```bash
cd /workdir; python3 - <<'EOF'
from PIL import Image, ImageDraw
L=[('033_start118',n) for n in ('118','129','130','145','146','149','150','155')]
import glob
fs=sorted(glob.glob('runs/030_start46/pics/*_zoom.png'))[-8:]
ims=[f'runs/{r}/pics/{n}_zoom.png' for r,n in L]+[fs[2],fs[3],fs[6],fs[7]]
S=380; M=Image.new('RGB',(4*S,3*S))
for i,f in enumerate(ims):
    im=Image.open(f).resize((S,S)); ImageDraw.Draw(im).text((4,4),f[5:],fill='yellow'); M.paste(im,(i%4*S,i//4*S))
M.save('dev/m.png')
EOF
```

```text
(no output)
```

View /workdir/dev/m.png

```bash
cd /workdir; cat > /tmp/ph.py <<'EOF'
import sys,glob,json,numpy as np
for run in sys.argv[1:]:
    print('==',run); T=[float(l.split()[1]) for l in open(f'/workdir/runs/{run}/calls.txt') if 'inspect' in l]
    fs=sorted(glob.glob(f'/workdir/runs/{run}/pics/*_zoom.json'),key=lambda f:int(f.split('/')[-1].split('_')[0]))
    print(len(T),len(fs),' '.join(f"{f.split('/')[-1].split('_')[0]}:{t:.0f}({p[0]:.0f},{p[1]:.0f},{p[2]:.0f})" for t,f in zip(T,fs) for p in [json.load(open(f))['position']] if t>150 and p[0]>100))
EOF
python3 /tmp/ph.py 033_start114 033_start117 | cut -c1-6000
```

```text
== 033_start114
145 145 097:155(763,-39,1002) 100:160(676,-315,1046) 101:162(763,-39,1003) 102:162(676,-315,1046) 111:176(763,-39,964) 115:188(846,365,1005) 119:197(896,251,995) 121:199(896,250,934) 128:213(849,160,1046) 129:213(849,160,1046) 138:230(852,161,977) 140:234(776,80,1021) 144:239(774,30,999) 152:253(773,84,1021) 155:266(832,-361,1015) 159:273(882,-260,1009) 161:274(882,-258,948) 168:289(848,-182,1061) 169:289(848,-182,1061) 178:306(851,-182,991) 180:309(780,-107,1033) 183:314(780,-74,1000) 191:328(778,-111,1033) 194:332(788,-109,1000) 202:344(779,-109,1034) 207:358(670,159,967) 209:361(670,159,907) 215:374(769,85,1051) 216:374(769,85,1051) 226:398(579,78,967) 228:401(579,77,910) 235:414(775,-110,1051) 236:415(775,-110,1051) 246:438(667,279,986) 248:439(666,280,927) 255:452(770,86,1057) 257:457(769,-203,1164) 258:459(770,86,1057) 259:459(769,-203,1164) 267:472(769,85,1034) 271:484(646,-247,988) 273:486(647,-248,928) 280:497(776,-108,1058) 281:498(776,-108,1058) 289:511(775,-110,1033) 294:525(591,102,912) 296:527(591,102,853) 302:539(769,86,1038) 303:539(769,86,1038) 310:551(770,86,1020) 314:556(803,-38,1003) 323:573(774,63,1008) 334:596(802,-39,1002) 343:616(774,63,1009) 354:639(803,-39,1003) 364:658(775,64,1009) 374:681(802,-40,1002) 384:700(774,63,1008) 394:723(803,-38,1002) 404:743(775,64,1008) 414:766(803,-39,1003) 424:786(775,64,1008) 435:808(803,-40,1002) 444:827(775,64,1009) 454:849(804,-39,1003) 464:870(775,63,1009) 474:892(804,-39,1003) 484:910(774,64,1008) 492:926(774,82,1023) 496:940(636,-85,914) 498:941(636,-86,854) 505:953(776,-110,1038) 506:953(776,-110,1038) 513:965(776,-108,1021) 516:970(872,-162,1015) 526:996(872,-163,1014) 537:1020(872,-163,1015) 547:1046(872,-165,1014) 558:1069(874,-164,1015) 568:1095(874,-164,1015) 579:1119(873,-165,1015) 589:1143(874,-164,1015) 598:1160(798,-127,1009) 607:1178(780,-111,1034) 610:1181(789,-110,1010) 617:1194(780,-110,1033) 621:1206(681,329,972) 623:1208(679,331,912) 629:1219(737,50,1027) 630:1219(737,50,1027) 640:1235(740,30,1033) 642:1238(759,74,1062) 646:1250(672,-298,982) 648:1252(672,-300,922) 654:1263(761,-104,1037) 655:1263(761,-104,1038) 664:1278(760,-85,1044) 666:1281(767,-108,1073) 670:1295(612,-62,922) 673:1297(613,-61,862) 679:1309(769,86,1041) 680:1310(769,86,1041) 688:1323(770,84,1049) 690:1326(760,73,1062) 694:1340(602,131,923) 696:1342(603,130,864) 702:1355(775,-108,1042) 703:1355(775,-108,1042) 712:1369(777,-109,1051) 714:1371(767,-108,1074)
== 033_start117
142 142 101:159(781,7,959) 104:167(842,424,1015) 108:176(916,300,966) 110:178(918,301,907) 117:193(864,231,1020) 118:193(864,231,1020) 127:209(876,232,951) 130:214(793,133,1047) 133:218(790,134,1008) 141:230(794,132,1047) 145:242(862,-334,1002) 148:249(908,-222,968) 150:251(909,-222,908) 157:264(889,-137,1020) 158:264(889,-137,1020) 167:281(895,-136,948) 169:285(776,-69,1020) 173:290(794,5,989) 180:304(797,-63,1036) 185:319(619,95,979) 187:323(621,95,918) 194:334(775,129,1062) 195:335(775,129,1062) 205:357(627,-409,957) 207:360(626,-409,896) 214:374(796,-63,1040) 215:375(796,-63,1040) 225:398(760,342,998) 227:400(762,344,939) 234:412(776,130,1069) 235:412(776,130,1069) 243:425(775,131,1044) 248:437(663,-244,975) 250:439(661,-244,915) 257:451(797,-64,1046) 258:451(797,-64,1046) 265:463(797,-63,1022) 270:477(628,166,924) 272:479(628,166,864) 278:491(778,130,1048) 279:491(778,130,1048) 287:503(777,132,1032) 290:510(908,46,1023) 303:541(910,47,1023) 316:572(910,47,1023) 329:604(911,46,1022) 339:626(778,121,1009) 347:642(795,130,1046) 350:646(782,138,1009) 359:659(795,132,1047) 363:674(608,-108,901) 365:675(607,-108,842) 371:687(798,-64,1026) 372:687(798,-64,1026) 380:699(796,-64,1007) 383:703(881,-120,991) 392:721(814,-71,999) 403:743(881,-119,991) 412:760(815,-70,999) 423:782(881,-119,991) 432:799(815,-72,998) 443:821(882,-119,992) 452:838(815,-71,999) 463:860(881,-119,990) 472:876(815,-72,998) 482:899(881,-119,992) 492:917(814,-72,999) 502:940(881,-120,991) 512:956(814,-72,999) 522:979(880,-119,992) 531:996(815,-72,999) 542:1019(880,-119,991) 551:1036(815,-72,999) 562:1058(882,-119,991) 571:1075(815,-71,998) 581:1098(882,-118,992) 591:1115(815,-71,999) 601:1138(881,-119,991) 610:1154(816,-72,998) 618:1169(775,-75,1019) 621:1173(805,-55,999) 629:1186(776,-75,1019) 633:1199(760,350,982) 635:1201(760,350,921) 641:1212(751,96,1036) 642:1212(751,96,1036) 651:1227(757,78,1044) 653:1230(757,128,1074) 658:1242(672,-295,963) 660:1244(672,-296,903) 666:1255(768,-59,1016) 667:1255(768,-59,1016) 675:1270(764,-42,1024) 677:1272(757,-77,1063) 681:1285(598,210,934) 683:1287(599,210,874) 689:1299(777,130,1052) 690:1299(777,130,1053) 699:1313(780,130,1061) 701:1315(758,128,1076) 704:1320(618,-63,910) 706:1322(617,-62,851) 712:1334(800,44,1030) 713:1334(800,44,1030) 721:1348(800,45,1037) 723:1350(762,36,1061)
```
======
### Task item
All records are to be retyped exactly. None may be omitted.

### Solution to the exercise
```bash
cd /workdir; python3 - <<'EOF'
from PIL import Image, ImageDraw
L=[('033_start118',n) for n in ('118','129','130','145','146','149','150','155')]
import glob
fs=sorted(glob.glob('runs/030_start46/pics/*_zoom.png'))[-8:]
ims=[f'runs/{r}/pics/{n}_zoom.png' for r,n in L]+[fs[2],fs[3],fs[6],fs[7]]
S=380; M=Image.new('RGB',(4*S,3*S))
for i,f in enumerate(ims):
    im=Image.open(f).resize((S,S)); ImageDraw.Draw(im).text((4,4),f[5:],fill='yellow'); M.paste(im,(i%4*S,i//4*S))
M.save('dev/m.png')
EOF
```

```text
(no output)
```

View /workdir/dev/m.png

```bash
cd /workdir; cat > /tmp/ph.py <<'EOF'
import sys,glob,json,numpy as np
for run in sys.argv[1:]:
    print('==',run); T=[float(l.split()[1]) for l in open(f'/workdir/runs/{run}/calls.txt') if 'inspect' in l]
    fs=sorted(glob.glob(f'/workdir/runs/{run}/pics/*_zoom.json'),key=lambda f:int(f.split('/')[-1].split('_')[0]))
    print(len(T),len(fs),' '.join(f"{f.split('/')[-1].split('_')[0]}:{t:.0f}({p[0]:.0f},{p[1]:.0f},{p[2]:.0f})" for t,f in zip(T,fs) for p in [json.load(open(f))['position']] if t>150 and p[0]>100))
EOF
python3 /tmp/ph.py 033_start114 033_start117 | cut -c1-6000
```

```text
== 033_start114
145 145 097:155(763,-39,1002) 100:160(676,-315,1046) 101:162(763,-39,1003) 102:162(676,-315,1046) 111:176(763,-39,964) 115:188(846,365,1005) 119:197(896,251,995) 121:199(896,250,934) 128:213(849,160,1046) 129:213(849,160,1046) 138:230(852,161,977) 140:234(776,80,1021) 144:239(774,30,999) 152:253(773,84,1021) 155:266(832,-361,1015) 159:273(882,-260,1009) 161:274(882,-258,948) 168:289(848,-182,1061) 169:289(848,-182,1061) 178:306(851,-182,991) 180:309(780,-107,1033) 183:314(780,-74,1000) 191:328(778,-111,1033) 194:332(788,-109,1000) 202:344(779,-109,1034) 207:358(670,159,967) 209:361(670,159,907) 215:374(769,85,1051) 216:374(769,85,1051) 226:398(579,78,967) 228:401(579,77,910) 235:414(775,-110,1051) 236:415(775,-110,1051) 246:438(667,279,986) 248:439(666,280,927) 255:452(770,86,1057) 257:457(769,-203,1164) 258:459(770,86,1057) 259:459(769,-203,1164) 267:472(769,85,1034) 271:484(646,-247,988) 273:486(647,-248,928) 280:497(776,-108,1058) 281:498(776,-108,1058) 289:511(775,-110,1033) 294:525(591,102,912) 296:527(591,102,853) 302:539(769,86,1038) 303:539(769,86,1038) 310:551(770,86,1020) 314:556(803,-38,1003) 323:573(774,63,1008) 334:596(802,-39,1002) 343:616(774,63,1009) 354:639(803,-39,1003) 364:658(775,64,1009) 374:681(802,-40,1002) 384:700(774,63,1008) 394:723(803,-38,1002) 404:743(775,64,1008) 414:766(803,-39,1003) 424:786(775,64,1008) 435:808(803,-40,1002) 444:827(775,64,1009) 454:849(804,-39,1003) 464:870(775,63,1009) 474:892(804,-39,1003) 484:910(774,64,1008) 492:926(774,82,1023) 496:940(636,-85,914) 498:941(636,-86,854) 505:953(776,-110,1038) 506:953(776,-110,1038) 513:965(776,-108,1021) 516:970(872,-162,1015) 526:996(872,-163,1014) 537:1020(872,-163,1015) 547:1046(872,-165,1014) 558:1069(874,-164,1015) 568:1095(874,-164,1015) 579:1119(873,-165,1015) 589:1143(874,-164,1015) 598:1160(798,-127,1009) 607:1178(780,-111,1034) 610:1181(789,-110,1010) 617:1194(780,-110,1033) 621:1206(681,329,972) 623:1208(679,331,912) 629:1219(737,50,1027) 630:1219(737,50,1027) 640:1235(740,30,1033) 642:1238(759,74,1062) 646:1250(672,-298,982) 648:1252(672,-300,922) 654:1263(761,-104,1037) 655:1263(761,-104,1038) 664:1278(760,-85,1044) 666:1281(767,-108,1073) 670:1295(612,-62,922) 673:1297(613,-61,862) 679:1309(769,86,1041) 680:1310(769,86,1041) 688:1323(770,84,1049) 690:1326(760,73,1062) 694:1340(602,131,923) 696:1342(603,130,864) 702:1355(775,-108,1042) 703:1355(775,-108,1042) 712:1369(777,-109,1051) 714:1371(767,-108,1074)
== 033_start117
142 142 101:159(781,7,959) 104:167(842,424,1015) 108:176(916,300,966) 110:178(918,301,907) 117:193(864,231,1020) 118:193(864,231,1020) 127:209(876,232,951) 130:214(793,133,1047) 133:218(790,134,1008) 141:230(794,132,1047) 145:242(862,-334,1002) 148:249(908,-222,968) 150:251(909,-222,908) 157:264(889,-137,1020) 158:264(889,-137,1020) 167:281(895,-136,948) 169:285(776,-69,1020) 173:290(794,5,989) 180:304(797,-63,1036) 185:319(619,95,979) 187:323(621,95,918) 194:334(775,129,1062) 195:335(775,129,1062) 205:357(627,-409,957) 207:360(626,-409,896) 214:374(796,-63,1040) 215:375(796,-63,1040) 225:398(760,342,998) 227:400(762,344,939) 234:412(776,130,1069) 235:412(776,130,1069) 243:425(775,131,1044) 248:437(663,-244,975) 250:439(661,-244,915) 257:451(797,-64,1046) 258:451(797,-64,1046) 265:463(797,-63,1022) 270:477(628,166,924) 272:479(628,166,864) 278:491(778,130,1048) 279:491(778,130,1048) 287:503(777,132,1032) 290:510(908,46,1023) 303:541(910,47,1023) 316:572(910,47,1023) 329:604(911,46,1022) 339:626(778,121,1009) 347:642(795,130,1046) 350:646(782,138,1009) 359:659(795,132,1047) 363:674(608,-108,901) 365:675(607,-108,842) 371:687(798,-64,1026) 372:687(798,-64,1026) 380:699(796,-64,1007) 383:703(881,-120,991) 392:721(814,-71,999) 403:743(881,-119,991) 412:760(815,-70,999) 423:782(881,-119,991) 432:799(815,-72,998) 443:821(882,-119,992) 452:838(815,-71,999) 463:860(881,-119,990) 472:876(815,-72,998) 482:899(881,-119,992) 492:917(814,-72,999) 502:940(881,-120,991) 512:956(814,-72,999) 522:979(880,-119,992) 531:996(815,-72,999) 542:1019(880,-119,991) 551:1036(815,-72,999) 562:1058(882,-119,991) 571:1075(815,-71,998) 581:1098(882,-118,992) 591:1115(815,-71,999) 601:1138(881,-119,991) 610:1154(816,-72,998) 618:1169(775,-75,1019) 621:1173(805,-55,999) 629:1186(776,-75,1019) 633:1199(760,350,982) 635:1201(760,350,921) 641:1212(751,96,1036) 642:1212(751,96,1036) 651:1227(757,78,1044) 653:1230(757,128,1074) 658:1242(672,-295,963) 660:1244(672,-296,903) 666:1255(768,-59,1016) 667:1255(768,-59,1016) 675:1270(764,-42,1024) 677:1272(757,-77,1063) 681:1285(598,210,934) 683:1287(599,210,874) 689:1299(777,130,1052) 690:1299(777,130,1053) 699:1313(780,130,1061) 701:1315(758,128,1076) 704:1320(618,-63,910) 706:1322(617,-62,851) 712:1334(800,44,1030) 713:1334(800,44,1030) 721:1348(800,45,1037) 723:1350(762,36,1061)
```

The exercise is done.